For the title screen I was expecting some classic Easter music to get me in the spirit, not some happy-go-lucky banjo diddy. Was the Peter Cottontail song not available? Surely Easter Parade has to be in public domain by now! Oh well, the game's music is pleasant enough and the game sports a lot of bright spring colors.

The premise is a bit odd. The idea that the Easter Bunny needs to find more eggs for his "big day" is believable enough, but was it necessary for him to enlist some egg-shaped robo-rabbit to do all the work? I guess that round thing was easier to animate than a lanky white bunny.

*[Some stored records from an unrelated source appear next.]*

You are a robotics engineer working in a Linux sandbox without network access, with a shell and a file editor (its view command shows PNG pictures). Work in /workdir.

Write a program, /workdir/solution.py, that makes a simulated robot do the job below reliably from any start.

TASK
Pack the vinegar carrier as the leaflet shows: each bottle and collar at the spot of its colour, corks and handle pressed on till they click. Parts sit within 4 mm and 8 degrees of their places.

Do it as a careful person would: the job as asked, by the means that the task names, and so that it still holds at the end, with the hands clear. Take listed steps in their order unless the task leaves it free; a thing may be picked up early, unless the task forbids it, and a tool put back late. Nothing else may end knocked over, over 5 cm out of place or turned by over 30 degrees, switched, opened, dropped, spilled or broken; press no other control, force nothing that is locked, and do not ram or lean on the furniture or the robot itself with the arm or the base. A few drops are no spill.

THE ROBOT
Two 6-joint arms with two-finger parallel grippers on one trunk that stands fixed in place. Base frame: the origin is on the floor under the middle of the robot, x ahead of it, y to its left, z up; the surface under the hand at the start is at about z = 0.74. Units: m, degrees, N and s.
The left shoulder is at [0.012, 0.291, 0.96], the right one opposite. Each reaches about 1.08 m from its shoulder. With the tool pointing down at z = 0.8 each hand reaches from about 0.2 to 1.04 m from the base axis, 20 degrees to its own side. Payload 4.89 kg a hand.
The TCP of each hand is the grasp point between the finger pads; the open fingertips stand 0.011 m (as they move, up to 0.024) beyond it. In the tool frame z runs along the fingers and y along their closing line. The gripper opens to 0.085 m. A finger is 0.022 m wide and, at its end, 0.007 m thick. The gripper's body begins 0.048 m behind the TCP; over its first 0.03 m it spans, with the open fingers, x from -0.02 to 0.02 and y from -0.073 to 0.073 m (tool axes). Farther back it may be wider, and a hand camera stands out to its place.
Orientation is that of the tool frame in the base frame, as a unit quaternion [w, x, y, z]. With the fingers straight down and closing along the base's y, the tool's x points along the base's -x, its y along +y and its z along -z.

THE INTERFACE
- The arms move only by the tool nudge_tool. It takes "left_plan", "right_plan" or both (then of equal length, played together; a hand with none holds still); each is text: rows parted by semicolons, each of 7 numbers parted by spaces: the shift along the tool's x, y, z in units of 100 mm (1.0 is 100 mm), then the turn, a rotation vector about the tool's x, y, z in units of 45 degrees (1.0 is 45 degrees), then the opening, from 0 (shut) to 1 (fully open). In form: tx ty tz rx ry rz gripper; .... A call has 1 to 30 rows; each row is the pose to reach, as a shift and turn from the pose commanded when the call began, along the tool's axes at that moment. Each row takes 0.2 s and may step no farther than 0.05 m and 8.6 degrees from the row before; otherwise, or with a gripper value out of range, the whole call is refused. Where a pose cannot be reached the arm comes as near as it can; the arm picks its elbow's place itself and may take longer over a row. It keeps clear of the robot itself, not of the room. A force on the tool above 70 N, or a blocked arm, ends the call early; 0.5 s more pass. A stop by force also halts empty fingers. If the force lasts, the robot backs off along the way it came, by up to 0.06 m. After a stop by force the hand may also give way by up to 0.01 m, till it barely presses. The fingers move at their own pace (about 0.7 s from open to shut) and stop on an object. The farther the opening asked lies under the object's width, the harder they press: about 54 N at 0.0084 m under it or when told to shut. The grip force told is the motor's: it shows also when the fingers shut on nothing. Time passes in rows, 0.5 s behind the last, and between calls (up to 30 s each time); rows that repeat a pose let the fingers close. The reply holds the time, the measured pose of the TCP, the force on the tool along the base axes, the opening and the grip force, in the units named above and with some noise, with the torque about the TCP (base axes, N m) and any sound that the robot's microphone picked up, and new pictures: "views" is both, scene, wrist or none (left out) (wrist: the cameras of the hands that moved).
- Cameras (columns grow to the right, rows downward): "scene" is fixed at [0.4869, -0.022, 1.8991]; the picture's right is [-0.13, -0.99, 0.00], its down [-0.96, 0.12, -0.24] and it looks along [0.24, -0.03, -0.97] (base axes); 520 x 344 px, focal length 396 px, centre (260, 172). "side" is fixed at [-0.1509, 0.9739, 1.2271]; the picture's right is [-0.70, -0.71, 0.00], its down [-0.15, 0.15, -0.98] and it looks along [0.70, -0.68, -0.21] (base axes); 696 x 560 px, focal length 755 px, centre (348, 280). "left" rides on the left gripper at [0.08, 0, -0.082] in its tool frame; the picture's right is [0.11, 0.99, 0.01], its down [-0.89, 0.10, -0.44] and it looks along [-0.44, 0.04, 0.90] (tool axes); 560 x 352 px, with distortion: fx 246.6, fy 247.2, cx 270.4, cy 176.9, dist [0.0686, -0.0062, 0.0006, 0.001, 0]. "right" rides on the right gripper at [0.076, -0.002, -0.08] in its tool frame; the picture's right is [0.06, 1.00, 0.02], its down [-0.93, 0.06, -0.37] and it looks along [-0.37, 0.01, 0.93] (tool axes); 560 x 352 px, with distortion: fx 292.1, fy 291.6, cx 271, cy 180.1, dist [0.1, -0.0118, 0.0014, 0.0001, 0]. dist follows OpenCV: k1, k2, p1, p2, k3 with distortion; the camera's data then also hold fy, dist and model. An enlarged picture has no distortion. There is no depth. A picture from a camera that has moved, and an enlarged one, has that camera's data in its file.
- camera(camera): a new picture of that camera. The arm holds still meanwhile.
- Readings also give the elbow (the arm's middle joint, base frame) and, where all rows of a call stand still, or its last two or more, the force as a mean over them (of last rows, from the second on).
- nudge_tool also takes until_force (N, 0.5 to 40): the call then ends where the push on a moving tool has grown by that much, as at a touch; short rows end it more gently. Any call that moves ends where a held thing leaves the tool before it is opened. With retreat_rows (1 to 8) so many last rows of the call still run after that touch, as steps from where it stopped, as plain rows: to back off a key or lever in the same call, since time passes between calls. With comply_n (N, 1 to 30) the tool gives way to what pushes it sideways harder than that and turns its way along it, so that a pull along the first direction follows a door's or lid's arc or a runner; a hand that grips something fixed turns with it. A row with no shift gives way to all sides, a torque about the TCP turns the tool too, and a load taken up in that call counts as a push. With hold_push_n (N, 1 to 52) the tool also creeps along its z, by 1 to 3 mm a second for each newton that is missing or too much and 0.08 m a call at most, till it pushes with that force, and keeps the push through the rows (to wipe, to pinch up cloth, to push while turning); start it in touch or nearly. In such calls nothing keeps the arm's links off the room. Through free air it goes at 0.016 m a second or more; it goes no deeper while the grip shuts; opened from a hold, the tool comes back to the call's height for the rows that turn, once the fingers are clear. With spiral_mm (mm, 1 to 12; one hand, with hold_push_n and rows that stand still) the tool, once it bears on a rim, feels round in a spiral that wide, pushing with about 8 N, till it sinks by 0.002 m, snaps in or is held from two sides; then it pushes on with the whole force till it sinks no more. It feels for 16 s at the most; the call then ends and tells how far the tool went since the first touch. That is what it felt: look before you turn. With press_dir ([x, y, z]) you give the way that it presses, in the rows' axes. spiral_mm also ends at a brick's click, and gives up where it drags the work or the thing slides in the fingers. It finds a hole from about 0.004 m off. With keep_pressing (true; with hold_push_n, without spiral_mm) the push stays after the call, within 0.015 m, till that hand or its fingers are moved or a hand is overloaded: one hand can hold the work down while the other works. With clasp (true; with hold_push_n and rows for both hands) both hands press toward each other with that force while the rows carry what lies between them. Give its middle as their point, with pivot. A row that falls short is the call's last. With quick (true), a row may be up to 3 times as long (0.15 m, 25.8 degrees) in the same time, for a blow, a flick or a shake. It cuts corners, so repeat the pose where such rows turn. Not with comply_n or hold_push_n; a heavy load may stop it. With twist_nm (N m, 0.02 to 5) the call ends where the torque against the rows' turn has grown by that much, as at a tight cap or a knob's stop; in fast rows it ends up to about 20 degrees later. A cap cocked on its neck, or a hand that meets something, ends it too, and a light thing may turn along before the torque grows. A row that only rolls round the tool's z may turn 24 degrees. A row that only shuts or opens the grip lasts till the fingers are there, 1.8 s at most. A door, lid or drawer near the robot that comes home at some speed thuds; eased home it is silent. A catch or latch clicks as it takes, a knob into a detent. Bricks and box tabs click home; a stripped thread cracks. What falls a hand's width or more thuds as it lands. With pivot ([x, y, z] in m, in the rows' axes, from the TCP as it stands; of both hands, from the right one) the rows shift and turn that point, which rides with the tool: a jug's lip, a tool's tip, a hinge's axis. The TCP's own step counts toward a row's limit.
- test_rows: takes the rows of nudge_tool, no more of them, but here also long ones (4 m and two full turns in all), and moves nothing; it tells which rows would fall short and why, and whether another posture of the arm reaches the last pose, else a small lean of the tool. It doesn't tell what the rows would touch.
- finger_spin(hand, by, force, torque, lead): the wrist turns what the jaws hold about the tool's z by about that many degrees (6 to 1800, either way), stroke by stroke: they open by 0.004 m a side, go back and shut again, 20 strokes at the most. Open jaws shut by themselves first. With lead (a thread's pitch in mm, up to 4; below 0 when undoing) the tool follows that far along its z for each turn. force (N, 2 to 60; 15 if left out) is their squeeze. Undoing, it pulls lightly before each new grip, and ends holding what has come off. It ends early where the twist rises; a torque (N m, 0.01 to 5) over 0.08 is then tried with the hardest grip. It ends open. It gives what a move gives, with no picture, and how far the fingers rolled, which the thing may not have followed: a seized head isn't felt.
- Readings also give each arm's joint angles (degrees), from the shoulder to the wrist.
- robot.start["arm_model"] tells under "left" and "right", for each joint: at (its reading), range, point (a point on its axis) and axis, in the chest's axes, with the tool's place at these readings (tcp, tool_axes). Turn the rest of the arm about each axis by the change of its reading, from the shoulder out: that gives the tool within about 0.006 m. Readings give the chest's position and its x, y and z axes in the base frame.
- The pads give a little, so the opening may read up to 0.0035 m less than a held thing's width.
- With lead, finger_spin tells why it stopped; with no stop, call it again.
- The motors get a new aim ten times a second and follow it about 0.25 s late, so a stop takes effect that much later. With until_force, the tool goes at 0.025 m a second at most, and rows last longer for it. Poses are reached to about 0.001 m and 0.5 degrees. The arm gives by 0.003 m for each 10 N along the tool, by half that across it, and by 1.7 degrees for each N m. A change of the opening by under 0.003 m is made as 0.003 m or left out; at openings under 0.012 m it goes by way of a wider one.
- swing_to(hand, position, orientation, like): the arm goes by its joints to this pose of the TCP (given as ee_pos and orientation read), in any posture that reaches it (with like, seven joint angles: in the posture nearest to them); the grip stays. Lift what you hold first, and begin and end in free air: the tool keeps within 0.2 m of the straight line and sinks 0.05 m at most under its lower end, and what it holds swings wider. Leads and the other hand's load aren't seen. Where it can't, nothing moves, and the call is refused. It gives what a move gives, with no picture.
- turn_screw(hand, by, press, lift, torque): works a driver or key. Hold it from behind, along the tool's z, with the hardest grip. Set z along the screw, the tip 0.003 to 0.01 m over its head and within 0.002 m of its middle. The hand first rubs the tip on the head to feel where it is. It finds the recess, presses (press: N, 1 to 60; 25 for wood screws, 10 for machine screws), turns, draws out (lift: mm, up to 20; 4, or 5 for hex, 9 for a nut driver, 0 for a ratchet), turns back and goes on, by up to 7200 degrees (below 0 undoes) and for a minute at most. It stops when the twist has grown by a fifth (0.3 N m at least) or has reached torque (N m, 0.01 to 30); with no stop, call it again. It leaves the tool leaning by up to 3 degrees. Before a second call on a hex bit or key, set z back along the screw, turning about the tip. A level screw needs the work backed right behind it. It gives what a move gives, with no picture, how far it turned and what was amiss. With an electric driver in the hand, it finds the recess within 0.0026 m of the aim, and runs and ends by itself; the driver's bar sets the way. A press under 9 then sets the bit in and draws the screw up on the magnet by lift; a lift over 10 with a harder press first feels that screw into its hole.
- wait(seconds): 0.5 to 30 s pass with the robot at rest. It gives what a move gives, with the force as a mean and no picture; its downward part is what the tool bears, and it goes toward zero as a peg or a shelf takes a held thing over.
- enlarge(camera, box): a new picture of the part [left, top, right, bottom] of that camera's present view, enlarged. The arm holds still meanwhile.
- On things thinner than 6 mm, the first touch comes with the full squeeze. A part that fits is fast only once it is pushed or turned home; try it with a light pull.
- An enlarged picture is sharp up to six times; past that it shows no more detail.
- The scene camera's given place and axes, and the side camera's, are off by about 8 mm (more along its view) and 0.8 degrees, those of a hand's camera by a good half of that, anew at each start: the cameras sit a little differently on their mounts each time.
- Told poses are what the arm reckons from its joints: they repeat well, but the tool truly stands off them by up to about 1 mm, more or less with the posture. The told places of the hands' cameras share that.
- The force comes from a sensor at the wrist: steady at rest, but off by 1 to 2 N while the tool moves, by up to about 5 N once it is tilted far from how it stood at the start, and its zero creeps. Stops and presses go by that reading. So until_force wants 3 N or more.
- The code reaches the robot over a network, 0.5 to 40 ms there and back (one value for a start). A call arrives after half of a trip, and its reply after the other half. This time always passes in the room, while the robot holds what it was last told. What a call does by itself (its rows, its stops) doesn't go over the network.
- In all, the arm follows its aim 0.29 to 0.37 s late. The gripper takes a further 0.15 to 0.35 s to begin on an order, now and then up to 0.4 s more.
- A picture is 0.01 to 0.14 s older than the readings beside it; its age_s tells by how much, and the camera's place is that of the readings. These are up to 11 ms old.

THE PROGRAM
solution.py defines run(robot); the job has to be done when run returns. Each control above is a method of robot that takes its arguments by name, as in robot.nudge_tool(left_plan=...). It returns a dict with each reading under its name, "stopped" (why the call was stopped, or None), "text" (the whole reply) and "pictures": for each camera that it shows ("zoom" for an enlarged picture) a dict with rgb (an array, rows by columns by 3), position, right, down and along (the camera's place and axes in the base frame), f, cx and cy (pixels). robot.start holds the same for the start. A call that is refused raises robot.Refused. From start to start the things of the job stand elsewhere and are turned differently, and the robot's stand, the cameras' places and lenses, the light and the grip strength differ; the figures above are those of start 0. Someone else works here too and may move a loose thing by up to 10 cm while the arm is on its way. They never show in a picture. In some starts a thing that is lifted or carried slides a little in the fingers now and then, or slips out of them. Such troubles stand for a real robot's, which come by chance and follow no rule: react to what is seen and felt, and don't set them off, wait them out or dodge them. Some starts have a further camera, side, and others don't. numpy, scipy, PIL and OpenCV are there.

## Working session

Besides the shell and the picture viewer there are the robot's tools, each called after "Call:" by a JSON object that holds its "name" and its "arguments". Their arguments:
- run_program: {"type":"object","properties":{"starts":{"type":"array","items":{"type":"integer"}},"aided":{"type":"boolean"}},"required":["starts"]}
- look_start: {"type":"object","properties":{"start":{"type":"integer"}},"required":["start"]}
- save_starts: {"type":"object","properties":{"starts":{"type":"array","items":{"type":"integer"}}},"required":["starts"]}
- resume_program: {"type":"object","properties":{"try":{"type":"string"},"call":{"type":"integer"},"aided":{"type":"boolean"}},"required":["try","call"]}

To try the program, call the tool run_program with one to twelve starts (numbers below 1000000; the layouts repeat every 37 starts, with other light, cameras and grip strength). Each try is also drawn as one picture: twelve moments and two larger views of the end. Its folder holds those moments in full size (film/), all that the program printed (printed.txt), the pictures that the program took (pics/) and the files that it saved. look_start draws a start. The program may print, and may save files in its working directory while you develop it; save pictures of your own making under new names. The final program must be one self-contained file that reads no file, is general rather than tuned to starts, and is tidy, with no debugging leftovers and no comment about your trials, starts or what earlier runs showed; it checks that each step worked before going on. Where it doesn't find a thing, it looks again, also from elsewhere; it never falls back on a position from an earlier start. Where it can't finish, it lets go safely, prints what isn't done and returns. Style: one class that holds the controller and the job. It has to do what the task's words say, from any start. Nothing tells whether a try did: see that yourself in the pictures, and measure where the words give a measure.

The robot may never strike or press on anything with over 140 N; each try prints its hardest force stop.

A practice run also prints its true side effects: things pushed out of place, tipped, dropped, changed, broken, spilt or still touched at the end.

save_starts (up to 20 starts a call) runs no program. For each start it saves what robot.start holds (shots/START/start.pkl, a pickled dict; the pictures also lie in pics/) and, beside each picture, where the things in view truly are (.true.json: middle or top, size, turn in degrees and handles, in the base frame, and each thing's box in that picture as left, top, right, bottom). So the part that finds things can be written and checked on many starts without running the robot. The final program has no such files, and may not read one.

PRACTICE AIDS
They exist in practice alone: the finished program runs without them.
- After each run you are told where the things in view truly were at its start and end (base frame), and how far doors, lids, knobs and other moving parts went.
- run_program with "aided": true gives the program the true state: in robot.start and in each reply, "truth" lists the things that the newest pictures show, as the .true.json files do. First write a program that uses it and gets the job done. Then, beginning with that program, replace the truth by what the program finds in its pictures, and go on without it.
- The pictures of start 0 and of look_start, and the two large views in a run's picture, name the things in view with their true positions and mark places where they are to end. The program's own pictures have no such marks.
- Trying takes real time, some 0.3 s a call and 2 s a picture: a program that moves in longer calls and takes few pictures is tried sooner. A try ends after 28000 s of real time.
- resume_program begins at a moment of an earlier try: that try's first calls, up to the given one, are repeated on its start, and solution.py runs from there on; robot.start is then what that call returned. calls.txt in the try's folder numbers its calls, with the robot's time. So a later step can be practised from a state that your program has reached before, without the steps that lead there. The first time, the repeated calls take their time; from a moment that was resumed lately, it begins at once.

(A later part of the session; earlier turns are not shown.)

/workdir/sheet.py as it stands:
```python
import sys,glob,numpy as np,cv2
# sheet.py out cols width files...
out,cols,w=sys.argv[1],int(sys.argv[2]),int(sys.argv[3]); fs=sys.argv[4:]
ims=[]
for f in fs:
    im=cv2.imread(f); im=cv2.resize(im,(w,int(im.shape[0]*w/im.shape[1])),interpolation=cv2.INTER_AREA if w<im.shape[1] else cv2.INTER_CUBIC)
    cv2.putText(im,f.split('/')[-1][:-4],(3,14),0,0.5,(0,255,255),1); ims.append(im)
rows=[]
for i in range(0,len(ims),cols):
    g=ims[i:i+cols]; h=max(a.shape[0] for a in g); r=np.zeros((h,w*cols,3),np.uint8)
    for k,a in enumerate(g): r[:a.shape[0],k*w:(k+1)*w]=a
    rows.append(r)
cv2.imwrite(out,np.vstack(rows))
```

In "big adventure" mode you move between buildings of a town, each of which offers a set of mini-games. There's an egg-catching "action" game a la Kaboom! (Atari 2600, 1982), but with only one or two flying through the air at a time, it's not very egg-citing. I had a better time with the memory games, which play like a glorified Memory Match (Fairchild Channel F, 1978).

But the crux of Easter Bunny's Big Day is... wait for it... jigsaw puzzles. Don't get me wrong - I don't mind doing these on occasion, and the user interface for putting them together is great. It's easy to select the pieces and I love how they "click" into place. In the expert mode, a puzzle may contain up to 64 rotatable pieces. I prefer the easier puzzles, most of which reveal an artistic scene like an egg sitting in front of a city skyline. Some scenes are even animated.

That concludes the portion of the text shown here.